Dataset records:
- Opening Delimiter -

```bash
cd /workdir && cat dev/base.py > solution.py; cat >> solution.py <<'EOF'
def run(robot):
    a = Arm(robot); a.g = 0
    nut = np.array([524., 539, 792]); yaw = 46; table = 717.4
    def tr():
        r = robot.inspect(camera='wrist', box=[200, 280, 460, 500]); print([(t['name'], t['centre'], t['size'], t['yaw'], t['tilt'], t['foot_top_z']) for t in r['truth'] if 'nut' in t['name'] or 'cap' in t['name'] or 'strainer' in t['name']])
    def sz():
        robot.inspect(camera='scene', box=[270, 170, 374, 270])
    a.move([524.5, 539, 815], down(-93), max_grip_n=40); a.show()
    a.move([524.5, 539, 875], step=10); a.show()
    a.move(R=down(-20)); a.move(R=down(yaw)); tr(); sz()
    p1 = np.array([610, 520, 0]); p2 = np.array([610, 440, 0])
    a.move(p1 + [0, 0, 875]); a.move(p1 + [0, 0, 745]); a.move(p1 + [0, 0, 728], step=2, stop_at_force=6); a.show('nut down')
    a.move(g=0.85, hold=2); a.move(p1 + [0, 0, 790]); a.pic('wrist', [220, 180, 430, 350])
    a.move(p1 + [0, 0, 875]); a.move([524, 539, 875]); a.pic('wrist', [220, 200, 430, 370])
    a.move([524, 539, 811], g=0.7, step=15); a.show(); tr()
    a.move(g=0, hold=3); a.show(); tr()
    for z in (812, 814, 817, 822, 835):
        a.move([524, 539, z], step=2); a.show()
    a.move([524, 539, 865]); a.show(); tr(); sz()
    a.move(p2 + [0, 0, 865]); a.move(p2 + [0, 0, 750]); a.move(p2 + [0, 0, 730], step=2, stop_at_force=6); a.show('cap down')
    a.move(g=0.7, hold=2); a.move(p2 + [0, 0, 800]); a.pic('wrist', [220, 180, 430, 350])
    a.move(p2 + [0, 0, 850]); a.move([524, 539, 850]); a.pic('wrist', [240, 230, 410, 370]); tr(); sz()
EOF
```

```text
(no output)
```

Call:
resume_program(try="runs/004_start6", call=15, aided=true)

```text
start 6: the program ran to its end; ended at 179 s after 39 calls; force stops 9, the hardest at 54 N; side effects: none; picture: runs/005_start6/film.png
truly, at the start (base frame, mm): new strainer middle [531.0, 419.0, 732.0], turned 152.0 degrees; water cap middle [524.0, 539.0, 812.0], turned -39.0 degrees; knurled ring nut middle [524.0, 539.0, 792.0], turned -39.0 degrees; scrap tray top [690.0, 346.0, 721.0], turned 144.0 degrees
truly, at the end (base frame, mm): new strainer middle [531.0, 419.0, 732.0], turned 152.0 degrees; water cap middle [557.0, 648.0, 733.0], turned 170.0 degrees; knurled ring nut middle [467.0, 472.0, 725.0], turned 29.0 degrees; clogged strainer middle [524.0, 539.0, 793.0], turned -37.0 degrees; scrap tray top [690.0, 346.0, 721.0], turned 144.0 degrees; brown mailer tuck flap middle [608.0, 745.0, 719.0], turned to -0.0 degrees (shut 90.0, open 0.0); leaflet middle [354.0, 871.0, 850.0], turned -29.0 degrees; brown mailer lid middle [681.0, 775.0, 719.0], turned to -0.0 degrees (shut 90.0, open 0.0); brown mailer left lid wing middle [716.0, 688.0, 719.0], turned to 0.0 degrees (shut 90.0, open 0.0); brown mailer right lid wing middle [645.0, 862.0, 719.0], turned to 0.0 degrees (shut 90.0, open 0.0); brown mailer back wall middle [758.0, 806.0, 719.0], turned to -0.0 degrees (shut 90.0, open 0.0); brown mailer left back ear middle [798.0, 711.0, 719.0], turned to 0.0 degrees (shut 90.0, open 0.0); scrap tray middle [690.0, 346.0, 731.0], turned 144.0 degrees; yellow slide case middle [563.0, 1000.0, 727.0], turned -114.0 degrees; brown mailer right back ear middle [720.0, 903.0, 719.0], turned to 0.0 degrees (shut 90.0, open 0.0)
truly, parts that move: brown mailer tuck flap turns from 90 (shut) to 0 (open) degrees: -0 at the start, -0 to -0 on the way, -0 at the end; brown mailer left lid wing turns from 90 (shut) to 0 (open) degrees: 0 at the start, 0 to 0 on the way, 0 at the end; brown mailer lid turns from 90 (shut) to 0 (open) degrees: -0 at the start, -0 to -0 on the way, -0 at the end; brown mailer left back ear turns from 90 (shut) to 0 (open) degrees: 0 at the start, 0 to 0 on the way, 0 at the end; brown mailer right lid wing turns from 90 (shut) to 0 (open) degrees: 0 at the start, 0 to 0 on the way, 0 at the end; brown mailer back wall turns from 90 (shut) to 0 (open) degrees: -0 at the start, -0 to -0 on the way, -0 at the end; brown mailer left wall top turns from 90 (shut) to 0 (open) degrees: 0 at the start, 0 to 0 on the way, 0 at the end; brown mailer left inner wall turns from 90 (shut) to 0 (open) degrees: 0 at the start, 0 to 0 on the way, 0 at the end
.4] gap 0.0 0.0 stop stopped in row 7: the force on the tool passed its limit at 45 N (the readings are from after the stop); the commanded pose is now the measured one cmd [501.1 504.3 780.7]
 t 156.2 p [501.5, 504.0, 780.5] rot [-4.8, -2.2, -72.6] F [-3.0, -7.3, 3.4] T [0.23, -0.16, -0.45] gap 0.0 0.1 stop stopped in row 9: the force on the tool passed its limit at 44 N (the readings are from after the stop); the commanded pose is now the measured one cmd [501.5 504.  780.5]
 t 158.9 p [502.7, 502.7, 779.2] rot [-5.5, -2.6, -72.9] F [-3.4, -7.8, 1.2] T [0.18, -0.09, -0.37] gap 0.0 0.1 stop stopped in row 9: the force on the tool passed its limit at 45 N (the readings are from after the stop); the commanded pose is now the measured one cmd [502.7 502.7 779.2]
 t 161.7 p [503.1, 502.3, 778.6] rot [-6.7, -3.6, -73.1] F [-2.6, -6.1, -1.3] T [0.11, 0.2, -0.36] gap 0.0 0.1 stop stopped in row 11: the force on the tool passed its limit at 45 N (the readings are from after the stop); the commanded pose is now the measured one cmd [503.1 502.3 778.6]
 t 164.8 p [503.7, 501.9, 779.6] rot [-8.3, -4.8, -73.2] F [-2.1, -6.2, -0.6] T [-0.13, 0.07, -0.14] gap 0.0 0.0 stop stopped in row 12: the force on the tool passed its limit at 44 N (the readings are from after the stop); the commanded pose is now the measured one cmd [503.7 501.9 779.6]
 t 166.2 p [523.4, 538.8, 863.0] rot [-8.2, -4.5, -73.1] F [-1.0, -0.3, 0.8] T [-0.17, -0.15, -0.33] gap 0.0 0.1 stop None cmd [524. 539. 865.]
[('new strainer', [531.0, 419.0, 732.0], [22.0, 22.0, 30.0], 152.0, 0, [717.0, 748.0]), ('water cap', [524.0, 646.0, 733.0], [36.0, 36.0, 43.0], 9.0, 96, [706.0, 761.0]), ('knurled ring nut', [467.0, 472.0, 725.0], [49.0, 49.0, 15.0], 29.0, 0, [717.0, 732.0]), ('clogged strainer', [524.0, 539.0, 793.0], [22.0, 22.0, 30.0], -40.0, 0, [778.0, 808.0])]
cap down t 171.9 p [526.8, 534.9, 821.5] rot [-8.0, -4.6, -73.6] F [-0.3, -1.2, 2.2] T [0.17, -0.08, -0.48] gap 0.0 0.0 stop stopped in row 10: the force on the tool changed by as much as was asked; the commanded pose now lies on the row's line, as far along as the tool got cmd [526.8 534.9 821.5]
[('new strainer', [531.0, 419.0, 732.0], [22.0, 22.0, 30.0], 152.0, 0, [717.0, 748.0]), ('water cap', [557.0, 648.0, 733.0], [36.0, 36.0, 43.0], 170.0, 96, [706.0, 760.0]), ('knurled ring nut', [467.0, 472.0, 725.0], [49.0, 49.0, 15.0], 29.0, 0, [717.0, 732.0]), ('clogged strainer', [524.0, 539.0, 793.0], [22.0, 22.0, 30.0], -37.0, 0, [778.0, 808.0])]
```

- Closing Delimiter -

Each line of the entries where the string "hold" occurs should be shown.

    a.move(g=0.85, hold=2); a.move(p1 + [0, 0, 790]); a.pic('wrist', [220, 180, 430, 350])
    a.move(g=0, hold=3); a.show(); tr()
    a.move(g=0.7, hold=2); a.move(p2 + [0, 0, 800]); a.pic('wrist', [220, 180, 430, 350])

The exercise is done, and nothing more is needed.